中でも最大トルク発生時の回転数は、燃費、静粛性、パワーのいずれにとってもプラスに働くものなので、重要です。
最高出力発生時の回転数は高ければ、それだけ②の回転数が大きくなり、高回転まで気持ちよく回るエンジンという子が言えます。
そして最大トルク値が大きければ①のトルクが最高出力に対しプラスに働くので、最高出力は大きくなります。
最大トルク発生時の回転数が低ければ、少ないアクセルで大きな力を生み出すエンジンであるといえます。その分アクセル開度が小さくなり、燃費が良くなります。またエンジンを回す必要がなくなることから静粛性向上にも貢献します。
最近の傾向は?
最近の傾向としては、ディーゼルエンジン車やハイブリッド車が増えてきています。
こうした車は、最大トルク発生時の回転数が低い傾向にあり、燃費が良いのです。
マツダデミオのエンジンを比較してみましょう。
マツダデミオ ディーゼルエンジン車1.5L | マツダデミオ ガソリン車 1.5L | |
エンジンタイプ | SKYACTIVE-D | SKYACTIVE-G |
型式 | S5-DPTR型 | P5-VPS型 |
総排気量(cc) | 1498 | 1496 |
圧縮比 | 14.8 | 12.0 |
最高出力 | 77kW<105PS>/4000rpm | 81kW<110PS>/6000rpm |
最大トルク | 250N・m<25.5kgf・m>/1500-2500rpm | 141N・m<14.4kgf・m>/4000rpm |
燃料供給装置 | 電子式コモンレール | 筒内直接噴射 |
このスペック表を見るとガソリン車のほうが6000rpmで回転数が高いことがわかります。この結果からガソリン車のほうが高回転までスムーズに回ることがわかります。

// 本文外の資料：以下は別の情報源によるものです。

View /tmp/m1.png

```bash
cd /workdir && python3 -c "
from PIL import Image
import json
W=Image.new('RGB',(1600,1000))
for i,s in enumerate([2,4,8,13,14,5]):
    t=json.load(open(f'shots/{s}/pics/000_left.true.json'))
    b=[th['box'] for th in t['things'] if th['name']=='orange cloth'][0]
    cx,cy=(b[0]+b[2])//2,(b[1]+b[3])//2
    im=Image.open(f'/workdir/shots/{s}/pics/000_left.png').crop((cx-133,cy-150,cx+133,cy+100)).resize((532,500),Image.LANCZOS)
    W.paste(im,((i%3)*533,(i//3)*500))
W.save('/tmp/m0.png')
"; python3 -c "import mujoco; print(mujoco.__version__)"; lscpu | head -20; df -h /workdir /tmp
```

ディーゼルエンジン車は最大トルクが大きい上、最大トルク発生時の回転数も1500‐2500rpmであり、これは1500‐2500回転の範囲で最大トルクを発生させるという意味です。1500rpmというとアイドリング状態から少しアクセルを踏み込むだけで達する回転域です。
最後に
車の性能を表すスペックは、あくまでも機械で計測した値です。スペックで大体の車の性能は予想できますが、車の味付けによって全く異なるもの乗り味になります。
実際に車を購入する際は、スペックには表れない素性の良さもあるので実際に試乗してみてくださいね。